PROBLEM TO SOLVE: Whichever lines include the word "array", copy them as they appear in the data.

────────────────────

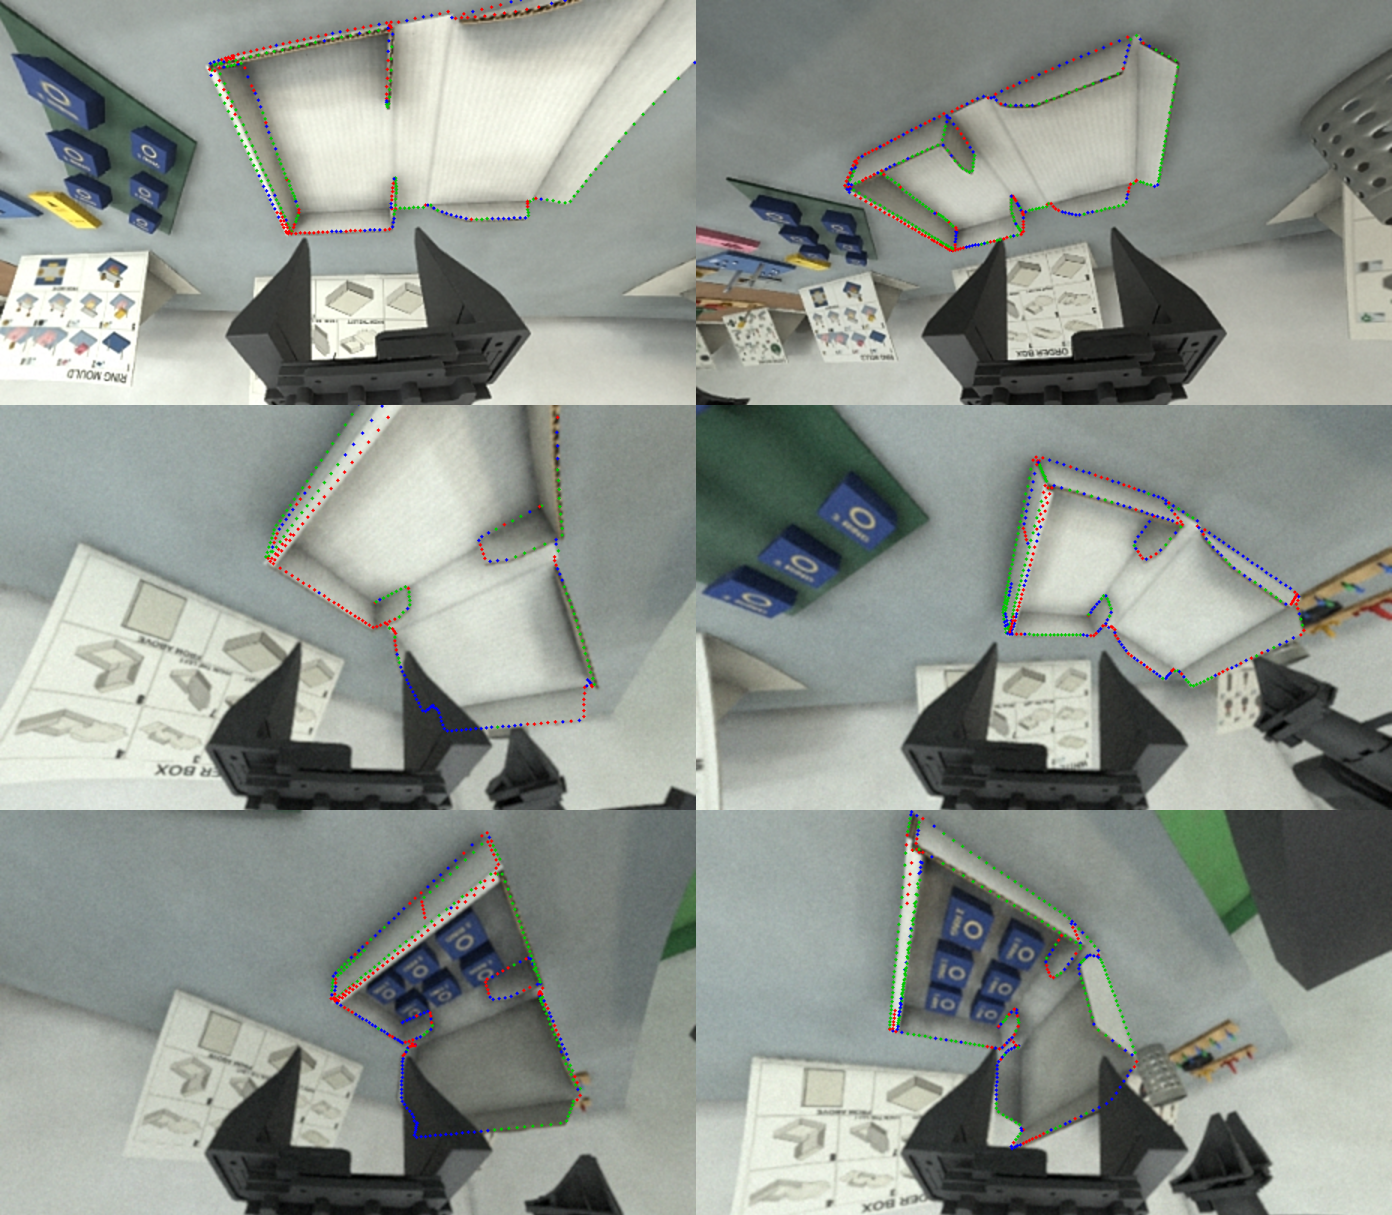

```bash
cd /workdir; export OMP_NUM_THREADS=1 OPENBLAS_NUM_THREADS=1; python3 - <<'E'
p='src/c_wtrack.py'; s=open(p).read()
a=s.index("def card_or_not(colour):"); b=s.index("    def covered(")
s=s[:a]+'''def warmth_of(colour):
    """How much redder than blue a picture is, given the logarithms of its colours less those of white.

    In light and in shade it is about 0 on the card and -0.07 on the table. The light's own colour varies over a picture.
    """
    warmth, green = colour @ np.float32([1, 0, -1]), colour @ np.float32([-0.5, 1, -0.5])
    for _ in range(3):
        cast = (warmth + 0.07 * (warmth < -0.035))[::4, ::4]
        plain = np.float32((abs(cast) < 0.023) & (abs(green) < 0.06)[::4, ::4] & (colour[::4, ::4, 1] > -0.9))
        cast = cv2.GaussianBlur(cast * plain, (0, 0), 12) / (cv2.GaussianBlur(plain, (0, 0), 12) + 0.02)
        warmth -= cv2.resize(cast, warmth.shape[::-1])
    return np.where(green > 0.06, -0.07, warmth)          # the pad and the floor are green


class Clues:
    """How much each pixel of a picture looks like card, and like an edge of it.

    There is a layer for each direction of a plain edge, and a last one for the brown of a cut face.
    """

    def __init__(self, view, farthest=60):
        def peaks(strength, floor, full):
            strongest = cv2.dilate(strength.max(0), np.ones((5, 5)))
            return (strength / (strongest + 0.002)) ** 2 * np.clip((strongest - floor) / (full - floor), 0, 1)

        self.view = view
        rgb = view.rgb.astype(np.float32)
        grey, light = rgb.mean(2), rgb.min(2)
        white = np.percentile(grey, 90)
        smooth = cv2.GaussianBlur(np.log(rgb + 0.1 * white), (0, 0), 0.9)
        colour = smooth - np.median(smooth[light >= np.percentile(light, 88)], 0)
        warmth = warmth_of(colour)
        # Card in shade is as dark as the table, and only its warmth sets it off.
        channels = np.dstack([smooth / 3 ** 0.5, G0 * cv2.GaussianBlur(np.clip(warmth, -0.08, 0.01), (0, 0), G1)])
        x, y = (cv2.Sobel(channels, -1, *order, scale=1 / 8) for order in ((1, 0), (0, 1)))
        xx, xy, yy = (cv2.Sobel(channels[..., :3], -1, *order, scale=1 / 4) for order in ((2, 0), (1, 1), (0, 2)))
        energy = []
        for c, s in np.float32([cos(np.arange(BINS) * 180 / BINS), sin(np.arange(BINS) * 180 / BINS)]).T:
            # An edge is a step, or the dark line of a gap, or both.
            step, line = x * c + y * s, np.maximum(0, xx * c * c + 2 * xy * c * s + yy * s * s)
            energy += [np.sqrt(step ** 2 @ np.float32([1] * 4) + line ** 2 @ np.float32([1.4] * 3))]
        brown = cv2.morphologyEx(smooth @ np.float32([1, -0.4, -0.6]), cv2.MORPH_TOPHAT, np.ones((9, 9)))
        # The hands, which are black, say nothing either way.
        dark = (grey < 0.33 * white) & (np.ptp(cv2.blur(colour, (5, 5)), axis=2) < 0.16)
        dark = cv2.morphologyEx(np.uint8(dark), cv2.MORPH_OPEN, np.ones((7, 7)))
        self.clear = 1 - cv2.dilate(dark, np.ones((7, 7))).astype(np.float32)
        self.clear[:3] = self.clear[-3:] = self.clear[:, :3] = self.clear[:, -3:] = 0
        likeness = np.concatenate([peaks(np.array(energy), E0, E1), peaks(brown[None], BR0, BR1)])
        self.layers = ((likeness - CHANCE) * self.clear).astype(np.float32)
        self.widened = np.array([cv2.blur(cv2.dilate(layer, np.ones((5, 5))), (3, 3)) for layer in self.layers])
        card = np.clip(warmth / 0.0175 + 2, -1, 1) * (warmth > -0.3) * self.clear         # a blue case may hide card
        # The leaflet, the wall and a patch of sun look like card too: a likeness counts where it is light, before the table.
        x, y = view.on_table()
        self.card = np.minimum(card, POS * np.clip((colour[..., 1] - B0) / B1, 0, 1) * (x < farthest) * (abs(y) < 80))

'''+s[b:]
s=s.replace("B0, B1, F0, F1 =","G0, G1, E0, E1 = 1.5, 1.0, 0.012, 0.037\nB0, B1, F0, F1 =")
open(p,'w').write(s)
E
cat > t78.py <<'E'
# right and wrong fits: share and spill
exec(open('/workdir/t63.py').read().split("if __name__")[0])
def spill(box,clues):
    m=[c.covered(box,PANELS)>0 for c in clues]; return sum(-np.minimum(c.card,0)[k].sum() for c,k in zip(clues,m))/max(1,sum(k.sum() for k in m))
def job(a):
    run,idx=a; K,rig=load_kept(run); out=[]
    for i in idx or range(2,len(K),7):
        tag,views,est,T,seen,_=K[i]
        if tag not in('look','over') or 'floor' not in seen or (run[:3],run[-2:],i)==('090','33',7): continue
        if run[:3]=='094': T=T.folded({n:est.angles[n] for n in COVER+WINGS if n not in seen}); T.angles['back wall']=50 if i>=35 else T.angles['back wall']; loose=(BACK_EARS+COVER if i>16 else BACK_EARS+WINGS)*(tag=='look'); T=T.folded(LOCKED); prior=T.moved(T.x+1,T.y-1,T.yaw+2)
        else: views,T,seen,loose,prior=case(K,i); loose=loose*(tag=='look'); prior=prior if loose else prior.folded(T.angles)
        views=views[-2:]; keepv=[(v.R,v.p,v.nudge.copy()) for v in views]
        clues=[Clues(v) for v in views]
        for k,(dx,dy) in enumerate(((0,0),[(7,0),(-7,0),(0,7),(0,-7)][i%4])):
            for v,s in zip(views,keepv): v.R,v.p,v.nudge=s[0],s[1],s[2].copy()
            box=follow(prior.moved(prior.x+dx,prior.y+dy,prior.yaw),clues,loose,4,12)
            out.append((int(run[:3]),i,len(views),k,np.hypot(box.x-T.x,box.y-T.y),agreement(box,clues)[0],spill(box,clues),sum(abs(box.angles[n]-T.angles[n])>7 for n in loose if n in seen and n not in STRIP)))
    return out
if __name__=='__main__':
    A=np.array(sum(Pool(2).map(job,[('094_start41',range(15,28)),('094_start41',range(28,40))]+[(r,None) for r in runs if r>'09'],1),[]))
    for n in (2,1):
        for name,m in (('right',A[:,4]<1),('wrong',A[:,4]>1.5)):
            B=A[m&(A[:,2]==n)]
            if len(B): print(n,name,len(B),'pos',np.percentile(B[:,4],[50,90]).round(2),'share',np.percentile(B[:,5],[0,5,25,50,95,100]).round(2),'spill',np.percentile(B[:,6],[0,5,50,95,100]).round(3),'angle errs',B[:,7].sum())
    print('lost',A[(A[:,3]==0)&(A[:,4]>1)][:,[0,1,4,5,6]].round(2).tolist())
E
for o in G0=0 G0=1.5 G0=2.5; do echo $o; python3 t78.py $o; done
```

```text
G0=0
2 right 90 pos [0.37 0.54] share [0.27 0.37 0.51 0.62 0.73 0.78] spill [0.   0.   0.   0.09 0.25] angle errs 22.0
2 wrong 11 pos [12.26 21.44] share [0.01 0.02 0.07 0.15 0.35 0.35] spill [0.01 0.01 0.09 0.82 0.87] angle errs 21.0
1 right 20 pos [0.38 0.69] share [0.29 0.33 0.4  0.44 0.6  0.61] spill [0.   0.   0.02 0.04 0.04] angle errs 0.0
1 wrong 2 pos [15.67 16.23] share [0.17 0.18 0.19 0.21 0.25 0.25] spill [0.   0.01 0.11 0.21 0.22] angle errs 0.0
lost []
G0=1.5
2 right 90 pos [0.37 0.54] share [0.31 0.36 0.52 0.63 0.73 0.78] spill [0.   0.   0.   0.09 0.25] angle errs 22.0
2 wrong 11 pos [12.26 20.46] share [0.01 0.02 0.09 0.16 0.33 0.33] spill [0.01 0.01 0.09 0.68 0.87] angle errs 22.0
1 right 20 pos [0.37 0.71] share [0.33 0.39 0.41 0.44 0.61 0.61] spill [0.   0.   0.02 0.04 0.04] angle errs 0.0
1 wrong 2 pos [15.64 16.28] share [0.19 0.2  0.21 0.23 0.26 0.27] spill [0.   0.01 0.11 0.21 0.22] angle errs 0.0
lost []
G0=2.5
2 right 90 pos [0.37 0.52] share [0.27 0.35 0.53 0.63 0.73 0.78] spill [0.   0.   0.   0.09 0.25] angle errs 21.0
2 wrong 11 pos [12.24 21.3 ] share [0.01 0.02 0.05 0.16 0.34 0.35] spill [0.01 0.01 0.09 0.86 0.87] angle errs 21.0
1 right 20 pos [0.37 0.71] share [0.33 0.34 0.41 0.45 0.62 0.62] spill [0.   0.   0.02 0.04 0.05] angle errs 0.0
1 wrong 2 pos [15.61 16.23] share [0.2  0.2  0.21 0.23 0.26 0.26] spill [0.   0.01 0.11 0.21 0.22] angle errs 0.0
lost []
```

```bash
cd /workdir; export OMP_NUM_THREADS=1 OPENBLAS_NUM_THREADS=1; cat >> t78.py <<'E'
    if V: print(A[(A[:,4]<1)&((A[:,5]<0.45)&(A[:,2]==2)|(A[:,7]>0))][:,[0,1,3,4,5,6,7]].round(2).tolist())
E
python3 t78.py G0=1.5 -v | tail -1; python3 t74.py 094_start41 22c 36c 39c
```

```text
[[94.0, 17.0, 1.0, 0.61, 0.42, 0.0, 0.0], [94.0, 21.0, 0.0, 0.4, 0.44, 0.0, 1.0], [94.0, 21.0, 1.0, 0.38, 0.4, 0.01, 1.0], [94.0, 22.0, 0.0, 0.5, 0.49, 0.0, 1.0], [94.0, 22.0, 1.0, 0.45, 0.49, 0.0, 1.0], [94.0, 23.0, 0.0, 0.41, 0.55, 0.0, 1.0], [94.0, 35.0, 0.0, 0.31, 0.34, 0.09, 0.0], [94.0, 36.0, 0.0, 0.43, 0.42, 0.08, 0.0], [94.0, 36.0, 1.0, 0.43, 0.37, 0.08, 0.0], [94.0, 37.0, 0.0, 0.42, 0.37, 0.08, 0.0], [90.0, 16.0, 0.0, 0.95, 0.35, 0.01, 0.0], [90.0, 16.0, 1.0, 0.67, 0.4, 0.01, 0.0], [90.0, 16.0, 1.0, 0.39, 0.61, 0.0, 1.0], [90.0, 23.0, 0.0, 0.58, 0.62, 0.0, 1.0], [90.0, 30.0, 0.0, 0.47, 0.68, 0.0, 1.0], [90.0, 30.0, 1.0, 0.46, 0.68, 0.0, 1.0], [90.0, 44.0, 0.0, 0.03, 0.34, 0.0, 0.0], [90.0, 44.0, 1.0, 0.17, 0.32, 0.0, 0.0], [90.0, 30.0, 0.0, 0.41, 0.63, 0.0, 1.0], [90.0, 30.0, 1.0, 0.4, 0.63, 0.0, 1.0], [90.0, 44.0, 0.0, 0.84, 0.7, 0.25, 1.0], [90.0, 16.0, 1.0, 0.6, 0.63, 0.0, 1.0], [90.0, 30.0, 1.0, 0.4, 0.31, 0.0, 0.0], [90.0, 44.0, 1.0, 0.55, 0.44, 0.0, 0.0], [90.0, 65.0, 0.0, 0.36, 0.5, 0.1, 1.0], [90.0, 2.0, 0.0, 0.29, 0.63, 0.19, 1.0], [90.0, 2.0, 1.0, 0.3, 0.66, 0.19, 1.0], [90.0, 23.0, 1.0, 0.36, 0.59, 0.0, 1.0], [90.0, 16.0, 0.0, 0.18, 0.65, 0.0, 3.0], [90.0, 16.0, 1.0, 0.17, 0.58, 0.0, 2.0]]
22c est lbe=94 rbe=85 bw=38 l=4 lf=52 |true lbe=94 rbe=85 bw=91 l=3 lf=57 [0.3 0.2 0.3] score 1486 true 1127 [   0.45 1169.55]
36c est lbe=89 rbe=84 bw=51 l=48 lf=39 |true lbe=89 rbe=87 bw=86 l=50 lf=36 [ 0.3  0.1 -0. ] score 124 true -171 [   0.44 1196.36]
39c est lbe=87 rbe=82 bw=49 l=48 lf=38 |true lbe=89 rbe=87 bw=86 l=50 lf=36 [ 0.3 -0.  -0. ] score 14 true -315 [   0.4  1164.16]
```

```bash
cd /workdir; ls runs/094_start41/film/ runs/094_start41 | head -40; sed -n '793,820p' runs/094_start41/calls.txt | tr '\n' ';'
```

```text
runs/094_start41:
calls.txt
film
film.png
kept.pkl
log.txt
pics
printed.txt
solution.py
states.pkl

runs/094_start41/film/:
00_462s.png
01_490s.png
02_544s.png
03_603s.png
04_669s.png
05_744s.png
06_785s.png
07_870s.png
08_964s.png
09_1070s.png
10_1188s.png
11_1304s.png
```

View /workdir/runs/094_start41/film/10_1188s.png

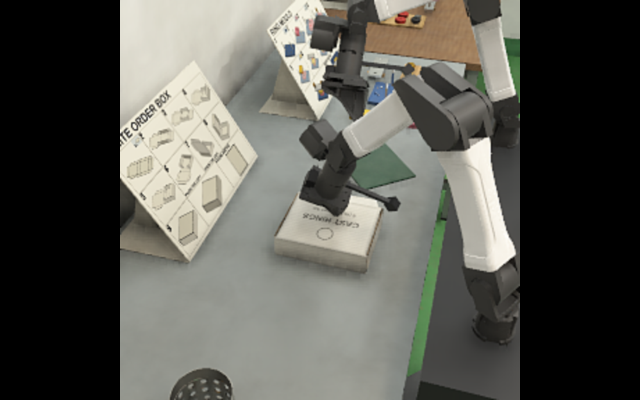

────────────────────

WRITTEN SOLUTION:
        likeness = np.concatenate([peaks(np.array(energy), E0, E1), peaks(brown[None], BR0, BR1)])
        self.widened = np.array([cv2.blur(cv2.dilate(layer, np.ones((5, 5))), (3, 3)) for layer in self.layers])
    A=np.array(sum(Pool(2).map(job,[('094_start41',range(15,28)),('094_start41',range(28,40))]+[(r,None) for r in runs if r>'09'],1),[]))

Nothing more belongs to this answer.